Posted on 08 March 2013 by Trish Vignola

Ok, my prediction that Barry Larkin will get some serious notice when the managerial carousel begins this season is pretty much on the mark. Everything else I said regarding the World Baseball Classic? Not so much. In an attempt to save face, I’ve decided to turn my attention to another pool of countries. Let’s look at one I actually know something about.

Hello Team USA!

TeamUSA

As the clock ticks down to Team USA’s first official game, Greg Maddux walked out to the mound to visit Derek Holland. This time though it was as a pitching coach and not an ace. However, every time Maddux went to the mound to pitch in his career (22 seasons and 355 major-league victories), he was doing it as a pitching coach…kinda of.

Take that Eric Gagne! (He was the pitching coach for Team France which failed to qualify.)

Are you surprised though? Greg Maddux was always a lesson in “what to do” for pitchers in both dugouts. He was and is a constant reminder of the lethal properties hiding in an 88 m.p.h. fastball.

Ask folks like R.A. Dickey.

Joe Torre, Team USA’s manager, said he contacted Maddux before any other potential member of his coaching staff. The belief that working in the WBC “imperils arms” demanded a reassuring presence, especially because pitchers in the WBC are expected to be ready faster. “I just felt it was important to have a pitching coach who knows what it’s like to go through spring training, and he was playing, what, four years ago?” Torre said to MLB.com. “It’s a security blanket for a lot of the pitchers here.”

Probably for a fair amount of General Managers as well.

Maddux took a day to answer Torre’s request, clearing the idea with his family. “I wanted to do it the minute I hung up,” he said. “But you’ve got to take care of the other side of your life.” Maddux spent the last three seasons as a special instructor for the Cubs and Rangers. His responsibilities have been limited, allowing for a normal family life relative to his years as a player.

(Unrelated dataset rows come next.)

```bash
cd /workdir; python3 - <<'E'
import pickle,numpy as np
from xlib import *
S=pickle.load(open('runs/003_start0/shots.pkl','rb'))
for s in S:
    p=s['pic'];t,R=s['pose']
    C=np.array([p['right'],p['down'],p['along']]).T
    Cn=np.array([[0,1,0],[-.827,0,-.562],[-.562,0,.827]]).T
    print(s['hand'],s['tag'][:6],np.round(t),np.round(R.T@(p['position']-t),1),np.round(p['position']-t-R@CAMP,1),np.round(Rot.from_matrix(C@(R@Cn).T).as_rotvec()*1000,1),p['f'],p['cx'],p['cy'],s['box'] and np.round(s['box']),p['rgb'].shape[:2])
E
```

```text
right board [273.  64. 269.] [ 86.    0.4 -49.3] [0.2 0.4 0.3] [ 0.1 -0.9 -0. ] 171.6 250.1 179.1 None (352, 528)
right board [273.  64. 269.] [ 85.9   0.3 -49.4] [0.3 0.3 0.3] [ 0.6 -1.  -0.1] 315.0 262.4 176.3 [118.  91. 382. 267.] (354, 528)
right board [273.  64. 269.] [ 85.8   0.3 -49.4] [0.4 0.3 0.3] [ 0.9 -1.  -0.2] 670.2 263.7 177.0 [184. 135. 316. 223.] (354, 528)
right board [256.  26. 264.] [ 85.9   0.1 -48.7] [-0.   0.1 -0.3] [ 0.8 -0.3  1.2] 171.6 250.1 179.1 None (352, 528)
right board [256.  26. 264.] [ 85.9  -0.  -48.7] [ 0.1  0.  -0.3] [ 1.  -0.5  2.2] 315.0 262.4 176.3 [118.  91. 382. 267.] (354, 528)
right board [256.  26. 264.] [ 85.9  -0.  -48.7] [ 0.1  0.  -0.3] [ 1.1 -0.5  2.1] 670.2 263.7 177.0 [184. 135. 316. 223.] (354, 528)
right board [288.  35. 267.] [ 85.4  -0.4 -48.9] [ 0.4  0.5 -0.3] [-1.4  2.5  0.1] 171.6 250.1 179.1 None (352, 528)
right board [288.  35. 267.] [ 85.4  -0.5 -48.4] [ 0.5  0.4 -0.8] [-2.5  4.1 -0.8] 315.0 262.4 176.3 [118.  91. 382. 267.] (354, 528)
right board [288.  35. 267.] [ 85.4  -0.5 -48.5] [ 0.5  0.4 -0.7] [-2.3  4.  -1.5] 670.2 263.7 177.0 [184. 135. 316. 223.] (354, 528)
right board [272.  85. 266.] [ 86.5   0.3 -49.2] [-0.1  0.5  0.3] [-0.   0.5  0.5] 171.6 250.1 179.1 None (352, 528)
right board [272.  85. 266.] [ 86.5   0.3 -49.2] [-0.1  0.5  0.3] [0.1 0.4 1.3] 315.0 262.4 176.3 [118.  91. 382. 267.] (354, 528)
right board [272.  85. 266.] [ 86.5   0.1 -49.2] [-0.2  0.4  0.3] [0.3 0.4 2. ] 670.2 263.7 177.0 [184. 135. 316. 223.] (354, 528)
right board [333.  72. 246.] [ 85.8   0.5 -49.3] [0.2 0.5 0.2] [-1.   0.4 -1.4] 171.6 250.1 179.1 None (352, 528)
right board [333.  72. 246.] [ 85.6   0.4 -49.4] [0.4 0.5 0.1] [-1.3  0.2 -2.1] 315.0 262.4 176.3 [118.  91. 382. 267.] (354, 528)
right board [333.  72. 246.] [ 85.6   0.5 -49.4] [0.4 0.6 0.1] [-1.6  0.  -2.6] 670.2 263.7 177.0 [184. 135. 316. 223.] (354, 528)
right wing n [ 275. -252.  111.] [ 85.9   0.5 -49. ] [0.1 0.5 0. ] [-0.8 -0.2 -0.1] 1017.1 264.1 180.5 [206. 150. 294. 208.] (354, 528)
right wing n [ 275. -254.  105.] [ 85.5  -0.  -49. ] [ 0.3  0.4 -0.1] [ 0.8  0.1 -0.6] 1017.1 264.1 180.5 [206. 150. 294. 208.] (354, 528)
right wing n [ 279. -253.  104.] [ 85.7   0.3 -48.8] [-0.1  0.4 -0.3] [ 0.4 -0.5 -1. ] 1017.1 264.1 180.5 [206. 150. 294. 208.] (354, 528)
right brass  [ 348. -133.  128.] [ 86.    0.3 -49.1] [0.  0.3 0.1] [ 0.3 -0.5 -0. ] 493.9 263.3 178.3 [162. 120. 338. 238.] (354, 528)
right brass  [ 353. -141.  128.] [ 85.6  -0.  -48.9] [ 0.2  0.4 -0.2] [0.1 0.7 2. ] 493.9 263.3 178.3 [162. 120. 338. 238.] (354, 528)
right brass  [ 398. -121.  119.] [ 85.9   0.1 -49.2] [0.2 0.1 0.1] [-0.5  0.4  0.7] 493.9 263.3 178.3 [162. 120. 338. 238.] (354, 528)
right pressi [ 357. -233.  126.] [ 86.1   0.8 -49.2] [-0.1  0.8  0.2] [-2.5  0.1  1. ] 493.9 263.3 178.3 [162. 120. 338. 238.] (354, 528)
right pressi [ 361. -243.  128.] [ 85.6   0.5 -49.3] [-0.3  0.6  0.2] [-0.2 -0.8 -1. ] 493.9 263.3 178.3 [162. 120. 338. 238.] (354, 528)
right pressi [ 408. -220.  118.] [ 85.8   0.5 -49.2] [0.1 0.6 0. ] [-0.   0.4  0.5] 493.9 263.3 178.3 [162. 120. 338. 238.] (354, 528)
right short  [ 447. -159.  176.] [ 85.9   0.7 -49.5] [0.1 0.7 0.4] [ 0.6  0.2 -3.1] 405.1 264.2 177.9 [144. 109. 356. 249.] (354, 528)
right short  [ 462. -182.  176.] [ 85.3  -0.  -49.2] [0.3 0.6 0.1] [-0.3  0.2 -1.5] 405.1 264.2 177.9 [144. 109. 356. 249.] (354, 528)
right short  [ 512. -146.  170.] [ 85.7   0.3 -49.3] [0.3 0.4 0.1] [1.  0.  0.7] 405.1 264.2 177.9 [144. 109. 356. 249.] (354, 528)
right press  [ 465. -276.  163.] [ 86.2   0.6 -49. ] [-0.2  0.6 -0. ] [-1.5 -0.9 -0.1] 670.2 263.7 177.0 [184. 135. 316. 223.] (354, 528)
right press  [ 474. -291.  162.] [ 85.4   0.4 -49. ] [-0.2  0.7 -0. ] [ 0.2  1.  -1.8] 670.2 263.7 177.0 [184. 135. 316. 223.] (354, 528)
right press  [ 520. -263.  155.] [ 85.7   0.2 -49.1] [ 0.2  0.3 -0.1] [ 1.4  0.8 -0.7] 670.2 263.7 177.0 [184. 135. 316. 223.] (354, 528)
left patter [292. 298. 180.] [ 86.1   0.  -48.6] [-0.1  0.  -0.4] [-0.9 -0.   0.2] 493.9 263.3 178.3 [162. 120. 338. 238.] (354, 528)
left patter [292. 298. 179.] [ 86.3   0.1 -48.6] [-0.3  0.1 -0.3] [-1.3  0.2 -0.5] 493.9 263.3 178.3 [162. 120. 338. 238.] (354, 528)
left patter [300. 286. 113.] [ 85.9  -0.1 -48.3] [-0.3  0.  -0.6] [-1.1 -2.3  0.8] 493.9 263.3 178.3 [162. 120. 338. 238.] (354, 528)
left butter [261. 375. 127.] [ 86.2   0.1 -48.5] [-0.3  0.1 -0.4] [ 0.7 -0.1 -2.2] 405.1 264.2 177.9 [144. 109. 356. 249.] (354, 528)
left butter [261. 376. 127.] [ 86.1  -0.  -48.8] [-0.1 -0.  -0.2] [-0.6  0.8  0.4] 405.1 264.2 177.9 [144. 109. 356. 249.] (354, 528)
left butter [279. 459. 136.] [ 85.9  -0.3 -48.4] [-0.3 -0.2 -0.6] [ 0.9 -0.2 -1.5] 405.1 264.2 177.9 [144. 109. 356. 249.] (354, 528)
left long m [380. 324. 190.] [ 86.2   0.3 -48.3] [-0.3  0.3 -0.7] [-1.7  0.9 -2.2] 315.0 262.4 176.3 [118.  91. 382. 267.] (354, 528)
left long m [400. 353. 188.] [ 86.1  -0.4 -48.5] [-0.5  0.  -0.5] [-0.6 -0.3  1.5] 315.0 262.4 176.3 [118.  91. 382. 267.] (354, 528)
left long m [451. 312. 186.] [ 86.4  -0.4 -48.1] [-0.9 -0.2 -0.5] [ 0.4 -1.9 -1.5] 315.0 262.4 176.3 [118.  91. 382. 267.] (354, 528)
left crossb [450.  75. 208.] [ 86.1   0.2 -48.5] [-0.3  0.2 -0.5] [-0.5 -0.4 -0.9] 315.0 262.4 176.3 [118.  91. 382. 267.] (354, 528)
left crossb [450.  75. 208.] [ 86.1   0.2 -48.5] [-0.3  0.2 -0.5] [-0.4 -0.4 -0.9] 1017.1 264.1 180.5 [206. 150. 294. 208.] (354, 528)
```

Maddux hadn’t studied the effect of WBC participation on arms, but he committed to running the staff exactly as if it were prepping to start a full MLB season. “I know the intensity of the games is a lot more,” he said. “But the physical load of it’s going to be no different from what they’re accustomed to this time of year in spring training.”

Maddux has to defer to some pretty strict WBC ground rules (no more than 65 pitches per appearance in this opening round) and the concerns of his pitchers’ regular coaches. But he’s free to coach in the most important ways, advising on technique or massaging a pickoff move. More than free, actually. “That’s one of my obligations,” he said.

It might also have been one of Torre’s recruiting tools.

“I think it made a lot of… managers comfortable (about pitchers leaving spring camps for the WBC),” he said, “because let’s think about it. Their pitchers have a chance to spend these weeks with Greg Maddux. That’s pretty good tutoring.” Ryan Vogelsong, the Giants’ postseason ace of 2012, didn’t hesitate when asked what he most wanted to learn from Maddux: “The backdoor two-seamer to a righty. I have my first bullpen session with him tomorrow, and we’re going to dive into it.”